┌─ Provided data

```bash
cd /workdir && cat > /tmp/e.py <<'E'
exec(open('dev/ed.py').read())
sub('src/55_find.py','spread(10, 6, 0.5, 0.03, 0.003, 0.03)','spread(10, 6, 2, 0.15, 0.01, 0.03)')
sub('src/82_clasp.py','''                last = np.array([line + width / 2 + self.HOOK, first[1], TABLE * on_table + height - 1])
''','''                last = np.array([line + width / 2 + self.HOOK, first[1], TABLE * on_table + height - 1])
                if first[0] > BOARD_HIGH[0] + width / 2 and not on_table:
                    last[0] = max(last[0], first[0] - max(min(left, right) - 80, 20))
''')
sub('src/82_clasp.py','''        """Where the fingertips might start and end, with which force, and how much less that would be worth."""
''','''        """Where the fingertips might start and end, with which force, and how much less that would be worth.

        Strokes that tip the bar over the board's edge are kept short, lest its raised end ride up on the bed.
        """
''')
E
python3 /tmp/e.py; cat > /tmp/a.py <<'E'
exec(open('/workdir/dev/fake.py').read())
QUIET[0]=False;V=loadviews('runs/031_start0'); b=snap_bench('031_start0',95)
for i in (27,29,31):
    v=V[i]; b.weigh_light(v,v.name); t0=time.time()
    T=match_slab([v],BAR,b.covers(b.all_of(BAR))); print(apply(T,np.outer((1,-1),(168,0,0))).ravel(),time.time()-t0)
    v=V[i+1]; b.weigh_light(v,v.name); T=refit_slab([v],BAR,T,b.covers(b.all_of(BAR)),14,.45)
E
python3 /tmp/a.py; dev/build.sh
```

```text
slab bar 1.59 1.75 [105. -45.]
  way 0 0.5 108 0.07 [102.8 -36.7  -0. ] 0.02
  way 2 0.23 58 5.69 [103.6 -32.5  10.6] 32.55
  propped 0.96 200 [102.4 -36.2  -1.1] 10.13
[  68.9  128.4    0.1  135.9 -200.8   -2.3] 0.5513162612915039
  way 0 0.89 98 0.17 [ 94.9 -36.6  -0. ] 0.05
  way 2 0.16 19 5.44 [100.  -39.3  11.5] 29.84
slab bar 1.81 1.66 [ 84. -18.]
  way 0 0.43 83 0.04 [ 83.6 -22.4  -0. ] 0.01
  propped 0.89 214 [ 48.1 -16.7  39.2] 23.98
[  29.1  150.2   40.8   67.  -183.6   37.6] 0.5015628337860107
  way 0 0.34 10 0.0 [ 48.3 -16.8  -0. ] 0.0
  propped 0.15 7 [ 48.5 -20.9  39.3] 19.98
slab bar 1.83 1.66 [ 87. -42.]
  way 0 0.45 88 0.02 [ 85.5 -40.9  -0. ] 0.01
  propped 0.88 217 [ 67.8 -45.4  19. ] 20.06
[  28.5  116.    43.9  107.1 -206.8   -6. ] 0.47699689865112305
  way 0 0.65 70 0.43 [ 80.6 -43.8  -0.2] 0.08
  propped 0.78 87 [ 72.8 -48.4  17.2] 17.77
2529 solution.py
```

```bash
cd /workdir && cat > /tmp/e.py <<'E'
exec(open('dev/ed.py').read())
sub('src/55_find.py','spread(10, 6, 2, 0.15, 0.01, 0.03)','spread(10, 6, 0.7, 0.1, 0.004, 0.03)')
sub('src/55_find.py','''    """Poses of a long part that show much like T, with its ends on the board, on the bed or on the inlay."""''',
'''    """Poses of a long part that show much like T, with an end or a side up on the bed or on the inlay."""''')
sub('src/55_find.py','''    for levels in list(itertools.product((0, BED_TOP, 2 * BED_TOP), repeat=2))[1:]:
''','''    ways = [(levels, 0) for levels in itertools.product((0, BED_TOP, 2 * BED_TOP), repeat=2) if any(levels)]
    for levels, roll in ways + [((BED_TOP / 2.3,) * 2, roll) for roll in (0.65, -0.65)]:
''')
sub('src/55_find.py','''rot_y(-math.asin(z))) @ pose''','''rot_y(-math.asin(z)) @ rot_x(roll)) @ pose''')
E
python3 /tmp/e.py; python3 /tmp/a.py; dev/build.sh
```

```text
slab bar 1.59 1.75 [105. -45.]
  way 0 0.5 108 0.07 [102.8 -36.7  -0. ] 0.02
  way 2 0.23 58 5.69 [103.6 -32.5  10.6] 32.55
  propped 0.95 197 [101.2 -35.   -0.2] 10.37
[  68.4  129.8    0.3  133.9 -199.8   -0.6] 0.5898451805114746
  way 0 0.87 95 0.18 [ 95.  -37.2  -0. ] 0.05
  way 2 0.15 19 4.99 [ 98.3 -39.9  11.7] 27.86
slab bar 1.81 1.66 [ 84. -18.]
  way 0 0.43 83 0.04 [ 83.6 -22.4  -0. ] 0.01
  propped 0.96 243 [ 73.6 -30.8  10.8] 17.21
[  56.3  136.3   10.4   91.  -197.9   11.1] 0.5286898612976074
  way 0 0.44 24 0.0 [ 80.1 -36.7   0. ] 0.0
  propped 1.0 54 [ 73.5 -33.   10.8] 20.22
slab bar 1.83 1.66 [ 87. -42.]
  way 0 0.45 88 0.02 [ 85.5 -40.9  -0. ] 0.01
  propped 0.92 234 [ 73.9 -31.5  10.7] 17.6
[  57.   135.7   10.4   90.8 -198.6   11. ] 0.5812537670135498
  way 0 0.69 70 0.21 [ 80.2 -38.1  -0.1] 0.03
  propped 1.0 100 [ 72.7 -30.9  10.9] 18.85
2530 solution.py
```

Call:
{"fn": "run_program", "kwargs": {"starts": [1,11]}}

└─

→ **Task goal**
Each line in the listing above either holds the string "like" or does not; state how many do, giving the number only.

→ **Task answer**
2